Somewhere in the market, vendors are providing products that can track a company’s headcount, breaking the workforce down into groups or genders or by ethnicity. These applications are fine for what they can do: give the user data about differences such as those between the marketing and finance groups, including salary differentials.
But is this talent analytics? Heck, no. This is essentially a dressed-up list. But some vendors might claim such a product is, indeed, talent analytics.
Elsewhere in the market, vendors are providing human capital management, talent management, applicant tracking and performance management software. These applications are fine for what they can do: essentially, help run a human resource operation.
Are they providing talent analytics? Probably not — even if a vendor claims otherwise.
Instead what they usually are doing is providing users with a very light ability to pull data from within their app, said Dave Weisbeck, chief strategy officer with Visier.
“That is not people analytics,” he said. “You could call that embedded reporting for your applicant tracking software.”
Dressing Human Resource Software in Talent Analytics Clothing
This isn't to suggest the world of human resource software is rife with fraud. Rather, this tendency to exaggerate and over-hype cuts across almost all software categories. We've already looked at this trend in the robotic process automation space and machine learning, to name just two. And so it also is with human resources, said Weisbeck. “There are dressed up applications out there that are definitely not people analytics, but say that they are.”

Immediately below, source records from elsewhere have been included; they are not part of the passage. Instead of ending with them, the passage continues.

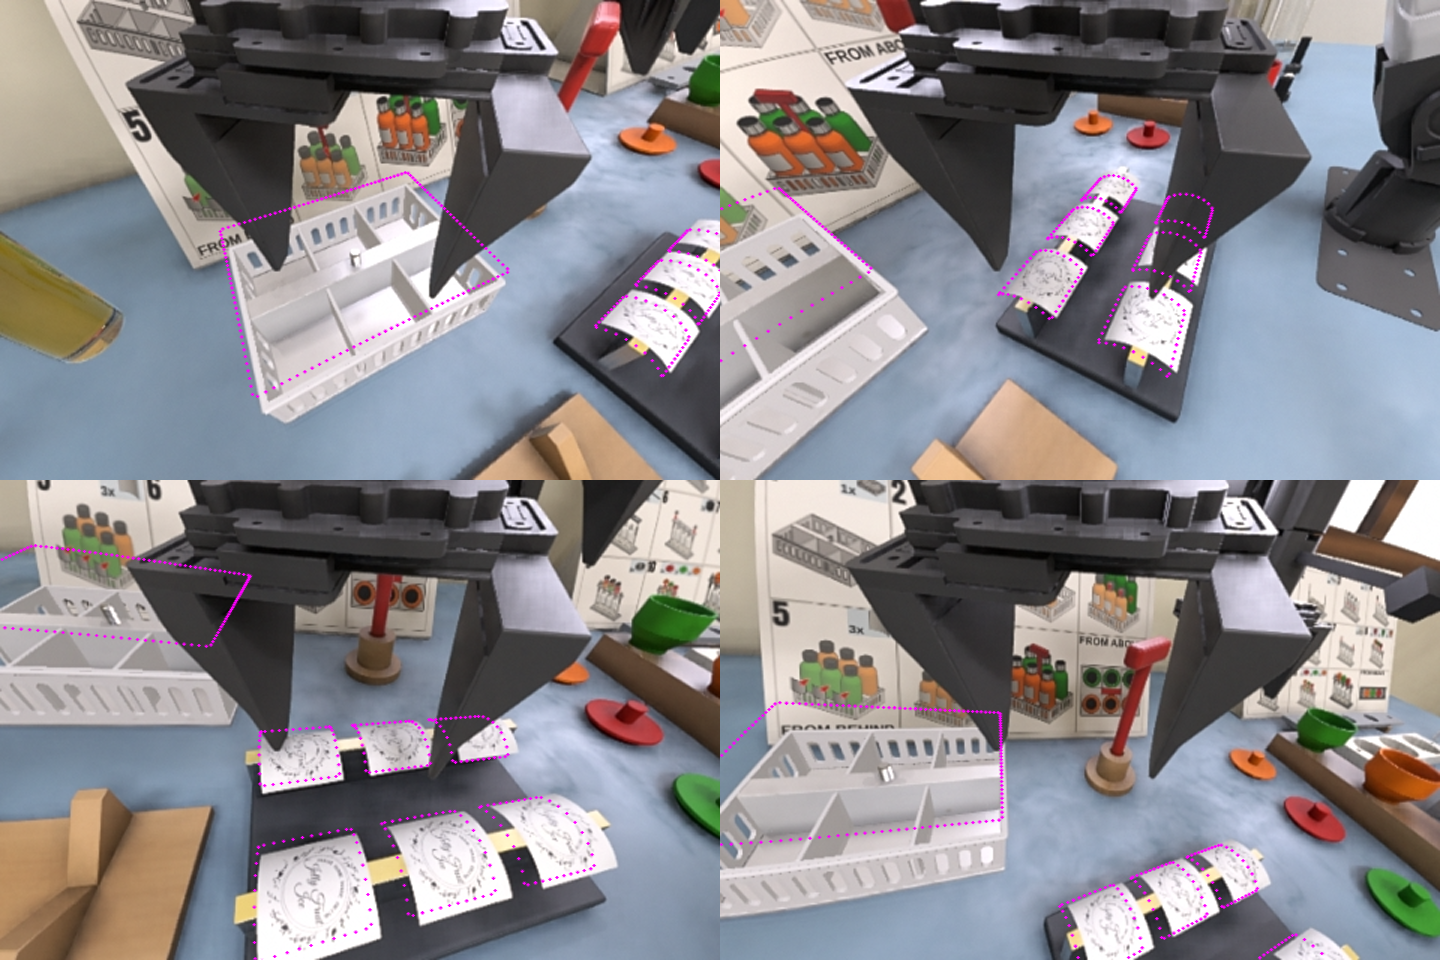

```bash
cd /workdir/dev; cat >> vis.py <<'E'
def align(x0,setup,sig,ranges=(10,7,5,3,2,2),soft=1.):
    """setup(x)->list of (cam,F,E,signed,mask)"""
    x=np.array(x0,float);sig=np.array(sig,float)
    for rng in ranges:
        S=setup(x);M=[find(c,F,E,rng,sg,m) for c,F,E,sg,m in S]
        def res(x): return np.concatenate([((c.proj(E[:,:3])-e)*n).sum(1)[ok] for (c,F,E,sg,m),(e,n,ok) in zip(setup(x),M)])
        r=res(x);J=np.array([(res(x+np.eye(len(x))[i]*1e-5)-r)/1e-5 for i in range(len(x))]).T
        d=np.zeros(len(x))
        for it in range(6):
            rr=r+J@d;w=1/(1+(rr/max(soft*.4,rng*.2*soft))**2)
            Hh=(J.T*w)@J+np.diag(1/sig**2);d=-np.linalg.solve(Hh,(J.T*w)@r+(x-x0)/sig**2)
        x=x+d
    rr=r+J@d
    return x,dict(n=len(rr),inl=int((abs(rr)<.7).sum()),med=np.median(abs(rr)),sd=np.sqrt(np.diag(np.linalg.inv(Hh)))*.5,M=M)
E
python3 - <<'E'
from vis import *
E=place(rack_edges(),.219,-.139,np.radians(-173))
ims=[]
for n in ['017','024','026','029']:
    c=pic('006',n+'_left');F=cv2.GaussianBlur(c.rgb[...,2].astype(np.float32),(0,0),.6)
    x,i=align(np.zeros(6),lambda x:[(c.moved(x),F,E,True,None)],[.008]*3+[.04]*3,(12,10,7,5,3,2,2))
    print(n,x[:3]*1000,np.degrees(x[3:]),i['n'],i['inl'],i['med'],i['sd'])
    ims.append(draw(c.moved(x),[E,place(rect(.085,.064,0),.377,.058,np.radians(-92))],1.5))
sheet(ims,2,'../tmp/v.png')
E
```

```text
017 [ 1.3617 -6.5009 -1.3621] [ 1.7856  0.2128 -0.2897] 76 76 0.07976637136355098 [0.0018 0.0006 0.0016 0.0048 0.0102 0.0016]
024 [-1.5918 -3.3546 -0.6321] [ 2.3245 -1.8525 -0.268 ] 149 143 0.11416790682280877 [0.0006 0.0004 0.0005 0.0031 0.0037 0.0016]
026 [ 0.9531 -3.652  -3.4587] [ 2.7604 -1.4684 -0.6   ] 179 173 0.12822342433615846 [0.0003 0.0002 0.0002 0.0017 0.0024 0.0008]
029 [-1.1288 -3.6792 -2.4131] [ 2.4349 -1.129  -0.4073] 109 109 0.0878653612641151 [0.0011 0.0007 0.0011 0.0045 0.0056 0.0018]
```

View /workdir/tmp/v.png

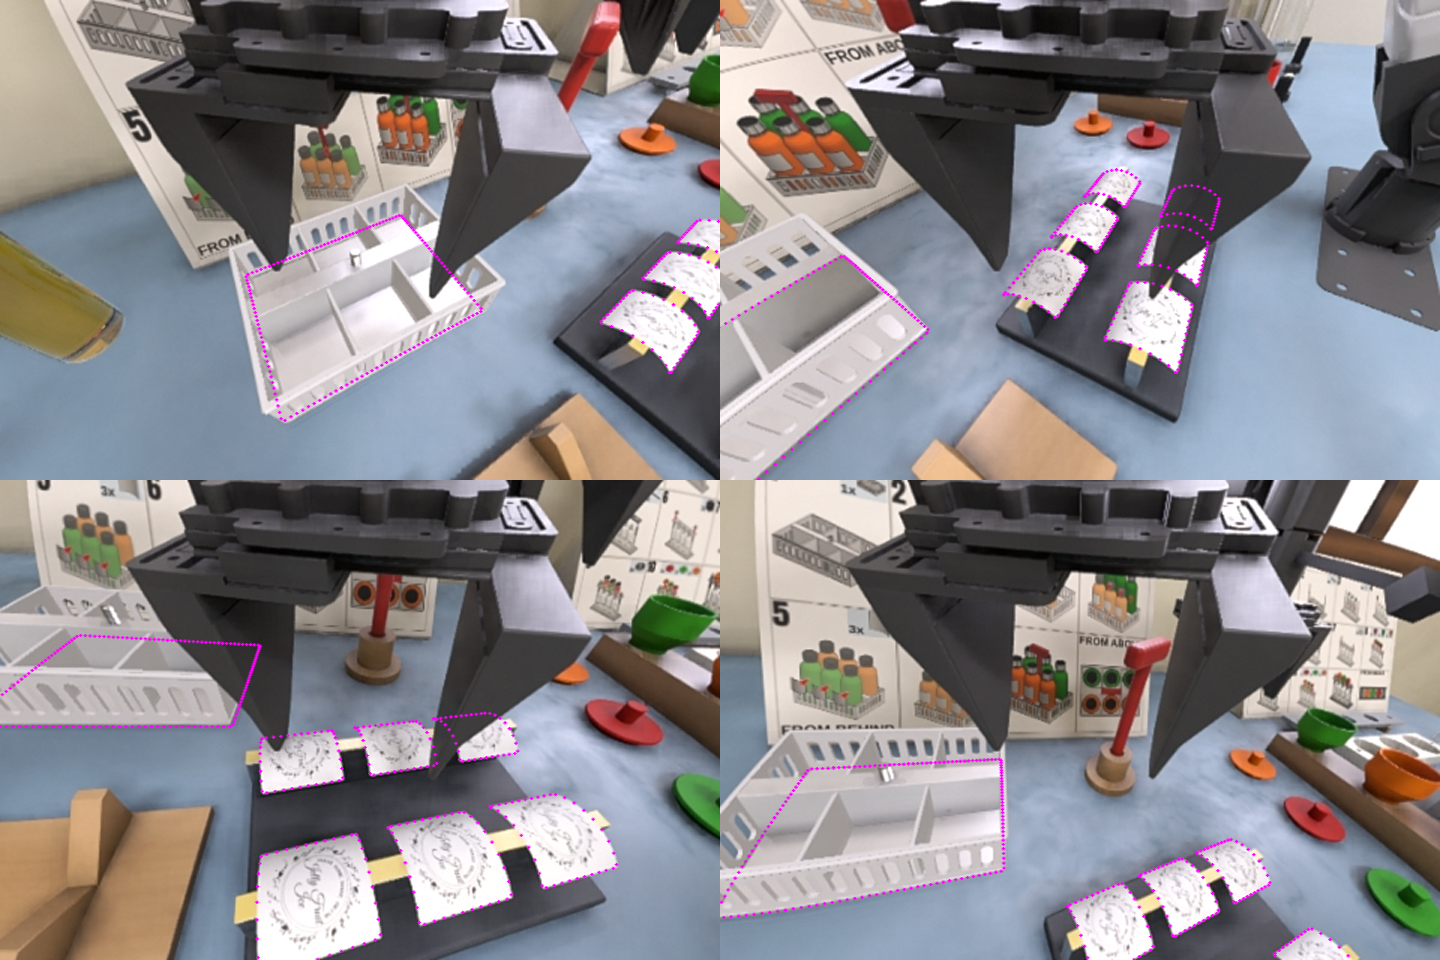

Often these applications are simply doing college-level regression analytics and statistics, said Xavier Parkhouse-Parker, co-founder and CEO of PLATO Intelligence. “It can be hard to spot because often times they can produce some really cool results — but it’s still not talent analytics.”
Related Article: Talent Analytics: What It Is and Why It Matters
Spotting the Difference Between Fake and Real People Analytics
To tell the difference between the pretenders and the real thing, companies shopping for a talent analytics solution should look out for the following:
Learning Opportunities
An over-emphasis on reporting
There is nothing wrong with reporting, said Weisbeck, it is a viable use case. But reporting is only a small piece of talent analytics.
The reality is, such a vendor's core competency is likely something else — for example, applicant tracking or payroll. “But they know they need to check a box on analytics.” What these companies are really doing, though, is building lists, he said. Analysis, by contrast, “has to give you root causes and in order to find root causes you have to be able to find patterns and make connections. And that means cutting across the data.” Which brings us to ….
The application can’t bring in outside data
“If you can’t connect the data or bring together multiple sources, then you can’t do something as basic as improving your quality of hiring,” Weisbeck said. “Because to improve the quality of hiring you have to look at where you source people, you have to look at how they’re performing once they’ve joined the organization and then see how they are progressing. All of that is in probably three or four systems and if you can’t bring it together then you are not doing analysis.”
If the vendor can’t explain to you how they are using the data to get results then something is wrong, Parkhouse-Parker said. “More to the point they can’t run a proper test or pilot with your data. Or if they do, the answers are just generalized to your situation — sort of like a horoscope.”
Speaking of analysis …
The application must be able to perform multi-dimensional analysis, Weisbeck said. “A list is one thing, but multi-dimensional analysis would allow you to see, to give an example, the employees you have hired in the last year, next to the performance ratings in their initial hire — and then limit that list to the people hired by proactively reaching out and sourcing them through LinkedIn.” That exercise, he said, gives the company an understanding of how LinkedIn is performing as a source of quality candidates.
The vendor can’t give examples of past client scenarios
A vendor doesn’t have to tell you the name of the client, but it should be able to tell you what results the client realized from using the application, Parkhouse-Parker said. “At the end of the day, if you can’t see or hear about other people’s results then I would question whether they exist.”